Kurz vor seinem Tod im Jahr habe man den italienischen Komponisten Luciano Berio gefragt, warum er überhaupt noch in der Toskana lebe anstatt irgendwo anders auf der Welt, was doch viel anregender sei. Seine Antwort: man esse in der Region eben sehr gut. Würde man ihn heute fragen, antworte er sicherlich:  Menomale che la Toscana c‘è.  Zum Glück gibt es die Toskana.

Mit dieser Anekdote eröffnete Francesco Giomi von Tempo Reale, dem Institut  für elektronische Musik in Florenz, das Luciano Berio vor fast 25 Jahren gründete, in der letzten Woche eine Pressekonferenz.

Der Musiker wollte damit auf die zahlreichen bemerkenswerten Initiativen und Projekte in der Toskana aufmerksam machen, die dazu beitragen, dass sich die Region wohlwollend vom Rest Italiens unterscheidet. Wird anderswo das knappe Kulturbudget dazu verwendet, Affirmatives zu prämieren, verstärkt man in der traditionell „roten“ Toskana das Netz für zeitgenössische und innovative Kunst und Kultur; wappnen sich landauf, landab Bürgerwehren, um gegen die vermeintlich kriminelle Energie der Migranten  Front zu machen,  haben die Bürger von Florenz so genannte „Sentinelle della bellezza“  gebildet – Gruppen, die dafür sorgen wollen, dass die direkte Umgebung bewusst gestaltet und verschönert wird.

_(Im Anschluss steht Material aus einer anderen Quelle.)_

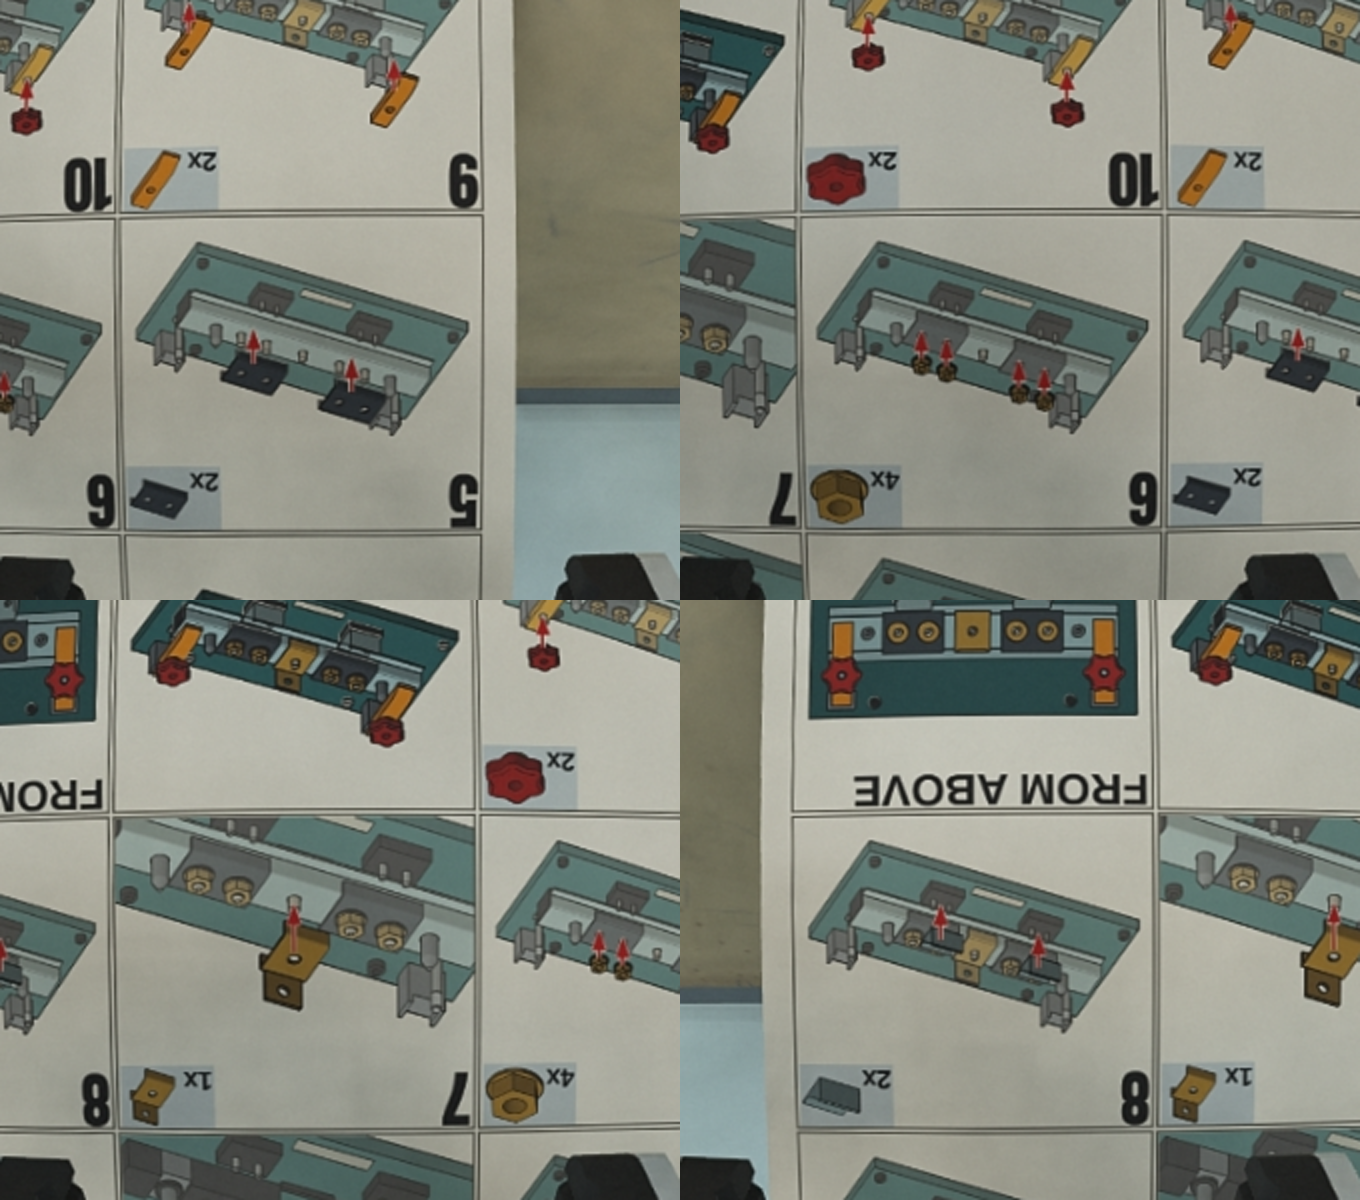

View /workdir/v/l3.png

Am liebsten wäre ich aufgestanden und Francesco Giomi für diesen Diskurs um den Hals gefallen. Denn er hat mir nicht nur ein „Leitmotiv“ für meine zukünftige Berichterstatterinnen-Arbeit aus Italien auf den Weg gegeben. Ganz nebenbei offerierte er mir auch eine gute Vorlage für die passende Reaktion auf die ständig wiederkehrenden, ungläubigen Fragen: Was ist eigentlich mit Italien los? Wieso unterstützen die Italiener immer noch diesen unsäglichen Polit-Clown Berlusconi? Sind die eigentlich alle so leicht manipulierbar? Um nicht zu sagen dumm?

Meine Antworten fielen bisher oft ziemlich vage aus. Doch schon ganz andere journalistische Kaliber sind in dieser Situation in Erklärungsnotstand geraten:  ja also – was soll ich sagen – ehm – eigentlich ist alles ja ganz anders –  viel komplizierter – man darf das nicht so  eindimensional sehen …

Menomale che la Toscana c‘è.  Jetzt kann ich mich also ruhigen Gewissens zurücklehnen und zugeben:  Ja. Es ist wirklich alles ganz fürchterlich! Viele Italiener sind und bleiben ewige Opportunisten. Sie wählen ihn, weil sie so sind wie er oder weil sie gern so sein würden. Verstehen tue ich das auch nicht. Aber zum Glück lebe ich lebe ja in einem ganz anderen Italien – in der Toskana.

Jetzt muss ich dies alles nur noch irgendwie den RedakteurInnen in deutschen Medien verständlich machen, von denen ein Teil lieber Storys über die Defekte von Berlusconi und Co bzw. Mafiageschichten einkaufen, als Berichte über ungewöhnliche und manchmal sogar zukunftsweisende Initiativen aus diesem widersprüchlichen Land.